Customers: Sometimes they’ll be great, and sometimes they’ll be awful. Either way take it for what it is in the moment and then leave it behind. I swear I meet my soulmate at least four or five times a night, but I’ve learned not to take it seriously. Likewise, I mostly ignore the assholes, too.
Stage fee: Ask if your first night is free, but expect to pay a flat fee or a percentage of dances at the end of the night.

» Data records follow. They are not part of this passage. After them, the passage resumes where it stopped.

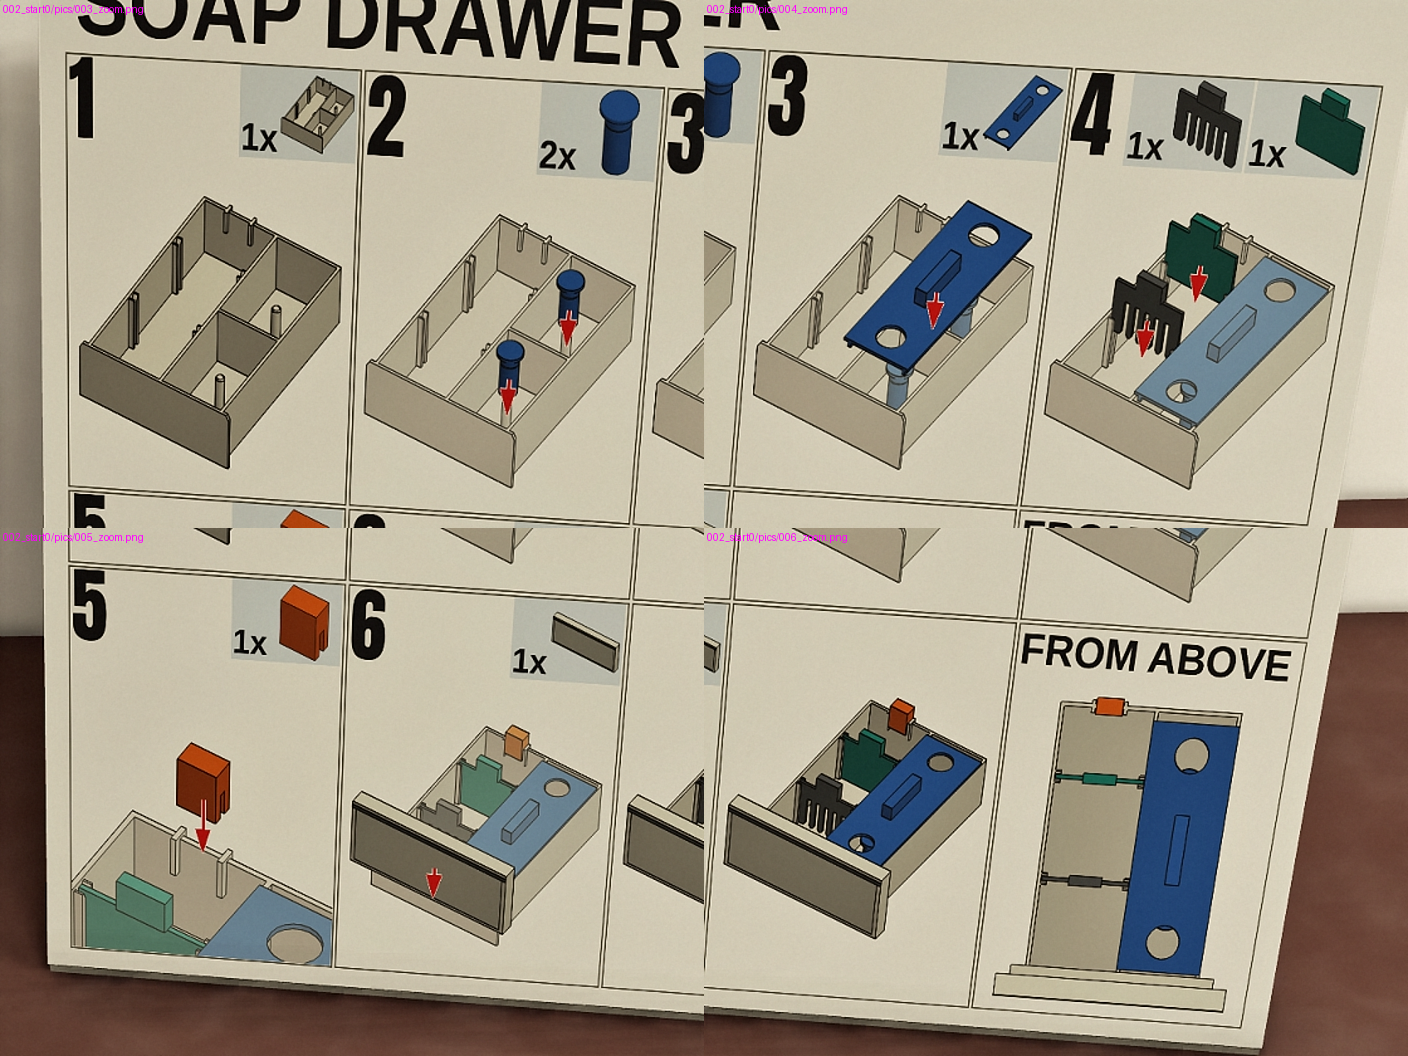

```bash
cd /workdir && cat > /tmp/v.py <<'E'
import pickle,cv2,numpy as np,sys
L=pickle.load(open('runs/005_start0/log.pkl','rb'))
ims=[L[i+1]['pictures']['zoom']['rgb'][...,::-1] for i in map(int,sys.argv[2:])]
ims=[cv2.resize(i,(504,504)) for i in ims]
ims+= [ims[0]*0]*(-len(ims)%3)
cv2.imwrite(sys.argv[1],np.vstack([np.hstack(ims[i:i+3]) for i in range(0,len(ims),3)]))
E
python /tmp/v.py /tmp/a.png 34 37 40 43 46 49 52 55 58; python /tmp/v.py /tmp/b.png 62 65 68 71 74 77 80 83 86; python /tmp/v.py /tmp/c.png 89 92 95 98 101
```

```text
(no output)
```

Tipping out: The manager or housemom will tell you what you “should” tip out. Ask some of the other girls how much they tip out to who. On your first night you’ll want to tip out really well, even if you haven’t made good money. Think of it as an investment, because these are the people who will point customers to you, point you to customers with money, skip you on stage when you’re with a big spender, and defend you when the crazy drama goes down. At most places $10 is standard, $20 on a good night, but in some clubs it’s traditional to tip out a larger portion of big sales – like if the champagne room host upsells for you and you end up doing a thousand dollar champagne room becauase of him, you should probably throw him ten percent so he’ll do it again.
Eating: Bring some trail mix or a protein bar or whatever you’re inclined to eat in the middle of the night. Don’t think you won’t be hungry, dancing will make you ravenous.
Talking to other strippers: Just say no to drama! Be pleasant, be superficial, be a little aloof so they know you can’t be fucked with, and get your ass out of the dressing room and start making money.
Leaving: Make sure a bouncer walks you out to your car. Pay attention so you’ll know if you’re being followed.